Writer: By The Financial District
By The Financial District
2 hours ago
2 min read

Google DeepMind has introduced AlphaGenome Atlas, an artificial intelligence-powered resource containing predictions for the effects of more than 9 billion possible single-letter changes in the human genome.


Google DeepMind's AlphaGenome Atlas provides predicted molecular effects for more than 9 billion possible single-letter changes in the human genome. [Photo: Google DeepMind]
Google DeepMind's AlphaGenome Atlas provides predicted molecular effects for more than 9 billion possible single-letter changes in the human genome. [Photo: Google DeepMind]

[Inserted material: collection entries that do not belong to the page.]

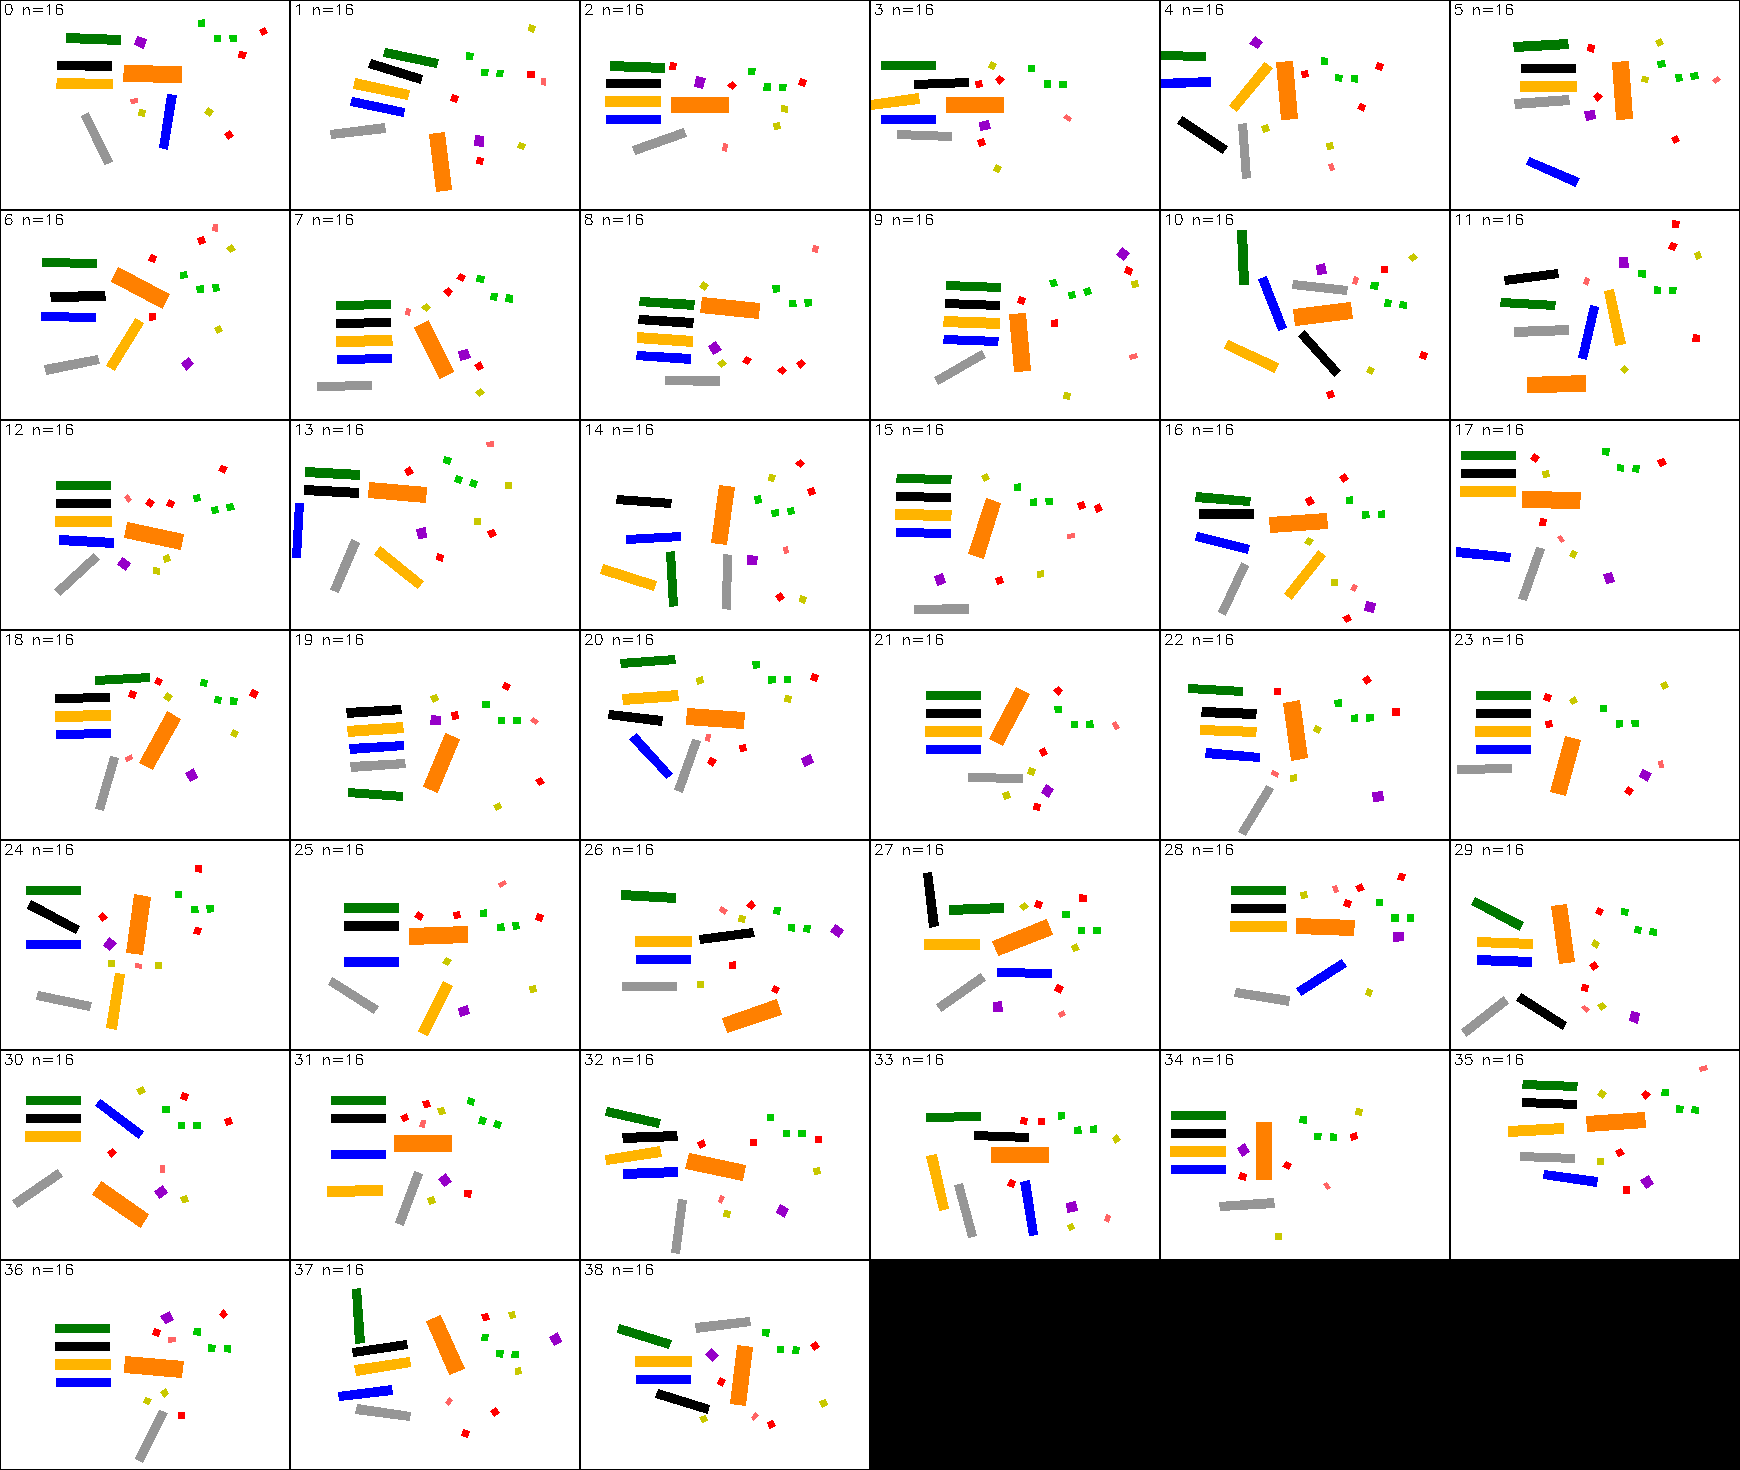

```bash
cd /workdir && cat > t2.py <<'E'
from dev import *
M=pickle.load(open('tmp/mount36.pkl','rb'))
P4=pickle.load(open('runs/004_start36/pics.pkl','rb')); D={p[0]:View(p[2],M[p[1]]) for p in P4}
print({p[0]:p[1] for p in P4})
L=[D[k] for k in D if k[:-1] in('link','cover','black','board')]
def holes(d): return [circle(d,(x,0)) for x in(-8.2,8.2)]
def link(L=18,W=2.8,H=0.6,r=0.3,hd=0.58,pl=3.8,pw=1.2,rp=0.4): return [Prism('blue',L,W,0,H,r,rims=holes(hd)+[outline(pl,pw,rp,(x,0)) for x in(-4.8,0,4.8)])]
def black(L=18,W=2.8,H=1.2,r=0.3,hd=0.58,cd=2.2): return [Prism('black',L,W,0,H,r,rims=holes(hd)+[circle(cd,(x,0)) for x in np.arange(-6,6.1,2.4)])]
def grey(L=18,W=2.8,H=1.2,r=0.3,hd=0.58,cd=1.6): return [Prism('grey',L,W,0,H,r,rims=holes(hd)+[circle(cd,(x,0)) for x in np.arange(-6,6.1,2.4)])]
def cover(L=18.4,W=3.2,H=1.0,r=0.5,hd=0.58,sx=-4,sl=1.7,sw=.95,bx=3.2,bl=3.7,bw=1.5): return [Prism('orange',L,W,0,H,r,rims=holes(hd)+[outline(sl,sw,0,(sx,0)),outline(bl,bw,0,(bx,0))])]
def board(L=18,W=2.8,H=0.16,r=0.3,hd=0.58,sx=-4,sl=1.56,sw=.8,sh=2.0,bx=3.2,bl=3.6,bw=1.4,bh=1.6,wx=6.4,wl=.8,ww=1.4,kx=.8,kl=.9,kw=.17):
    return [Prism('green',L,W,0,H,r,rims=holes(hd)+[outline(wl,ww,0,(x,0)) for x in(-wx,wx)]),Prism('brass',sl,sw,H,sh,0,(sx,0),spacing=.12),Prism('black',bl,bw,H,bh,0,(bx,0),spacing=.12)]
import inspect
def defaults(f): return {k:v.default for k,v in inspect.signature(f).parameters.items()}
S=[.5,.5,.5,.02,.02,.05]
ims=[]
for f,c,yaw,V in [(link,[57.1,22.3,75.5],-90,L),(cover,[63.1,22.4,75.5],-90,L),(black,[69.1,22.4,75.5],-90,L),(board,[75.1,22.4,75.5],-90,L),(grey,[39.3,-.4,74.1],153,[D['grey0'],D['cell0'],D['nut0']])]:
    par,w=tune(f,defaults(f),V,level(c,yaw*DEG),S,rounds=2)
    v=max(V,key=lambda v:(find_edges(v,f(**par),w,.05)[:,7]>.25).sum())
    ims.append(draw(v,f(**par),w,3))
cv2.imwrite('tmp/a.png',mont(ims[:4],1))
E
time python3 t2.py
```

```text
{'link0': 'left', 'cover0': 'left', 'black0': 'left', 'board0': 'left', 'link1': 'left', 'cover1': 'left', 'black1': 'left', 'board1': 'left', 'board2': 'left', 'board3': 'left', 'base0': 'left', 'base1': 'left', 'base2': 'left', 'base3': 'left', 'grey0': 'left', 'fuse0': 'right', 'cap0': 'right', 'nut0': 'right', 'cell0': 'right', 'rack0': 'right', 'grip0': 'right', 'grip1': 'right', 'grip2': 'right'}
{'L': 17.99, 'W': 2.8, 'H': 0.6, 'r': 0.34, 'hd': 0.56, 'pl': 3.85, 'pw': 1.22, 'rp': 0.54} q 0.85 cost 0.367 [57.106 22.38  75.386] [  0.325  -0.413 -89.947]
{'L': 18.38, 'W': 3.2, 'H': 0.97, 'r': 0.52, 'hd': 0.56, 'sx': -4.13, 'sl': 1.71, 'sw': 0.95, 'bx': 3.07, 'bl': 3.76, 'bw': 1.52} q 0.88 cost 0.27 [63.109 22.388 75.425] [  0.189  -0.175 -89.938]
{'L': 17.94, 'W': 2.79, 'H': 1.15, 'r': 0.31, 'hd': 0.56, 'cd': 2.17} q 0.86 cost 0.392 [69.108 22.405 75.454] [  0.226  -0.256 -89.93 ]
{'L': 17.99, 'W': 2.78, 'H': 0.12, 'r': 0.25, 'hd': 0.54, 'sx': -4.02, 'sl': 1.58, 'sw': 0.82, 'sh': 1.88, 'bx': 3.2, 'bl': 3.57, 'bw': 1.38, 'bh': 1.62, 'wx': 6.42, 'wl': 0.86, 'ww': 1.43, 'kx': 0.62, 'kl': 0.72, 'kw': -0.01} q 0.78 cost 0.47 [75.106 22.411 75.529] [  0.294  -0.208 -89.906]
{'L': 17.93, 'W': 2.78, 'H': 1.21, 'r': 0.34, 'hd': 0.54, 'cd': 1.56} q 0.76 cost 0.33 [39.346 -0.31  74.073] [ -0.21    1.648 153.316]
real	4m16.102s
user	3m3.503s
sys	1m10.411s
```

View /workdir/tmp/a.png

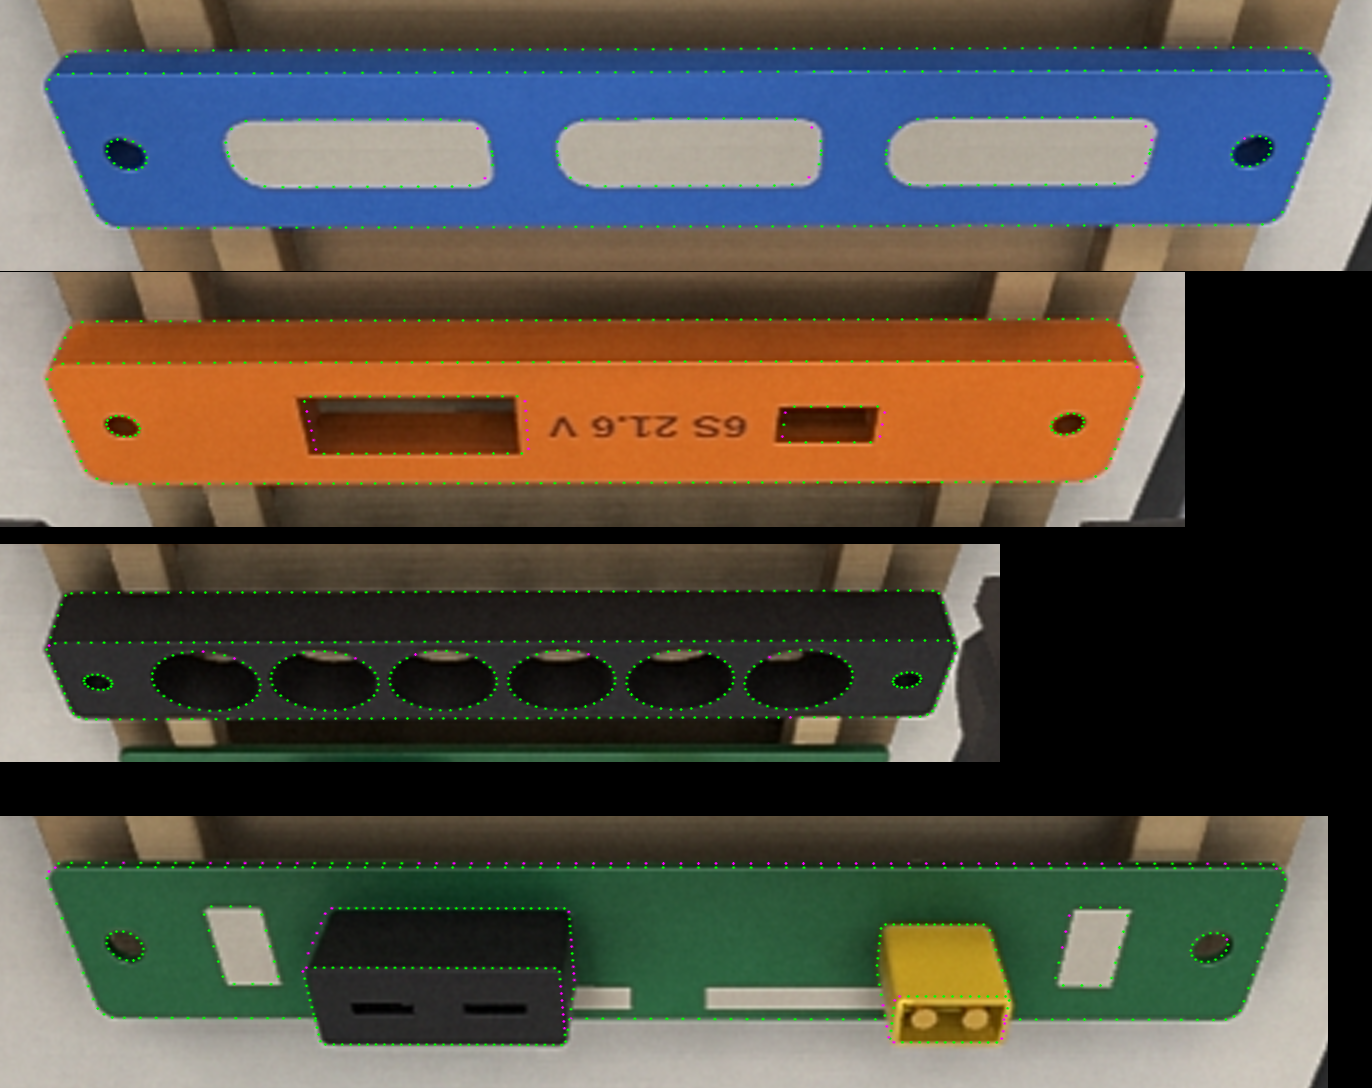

DeepMind said the Atlas is a precomputed catalogue of predicted molecular effects for every possible single-nucleotide variant, or single-letter DNA change.


The resource is designed to help researchers investigate how genetic variations may affect processes such as gene expression, RNA splicing and chromatin accessibility.


The Atlas builds on DeepMind's AlphaGenome model, which predicts how genetic variants can affect biological processes.



Rather than requiring researchers to run the model separately for individual variants, the Atlas precomputes predictions across the genome.


DeepMind said the dataset is about 1 petabyte in size and covers more than 9 billion possible single-letter changes.


The company has made the resource available for academic and other non-commercial research through a free online portal. Commercial access is planned through Google Cloud.



The resource also includes an AlphaGenome Variant Impact score designed to help researchers rank variants according to their predicted biological effects.


Pushmeet Kohli, DeepMind's vice president of research and head of its AI for science team, has described the project as part of a broader effort to make the information contained in the human genome more understandable.


The human genome contains about 3 billion DNA base pairs, meaning that there are more than 9 billion possible single-letter substitutions.



Testing each change experimentally would be impractical, making computational predictions potentially valuable for prioritizing variants for further research. However, AlphaGenome Atlas provides predictions, not laboratory confirmation of the biological effects of every mutation.


DeepMind itself describes the Atlas as a baseline and says the predictions will become more comprehensive and precise as its models improve.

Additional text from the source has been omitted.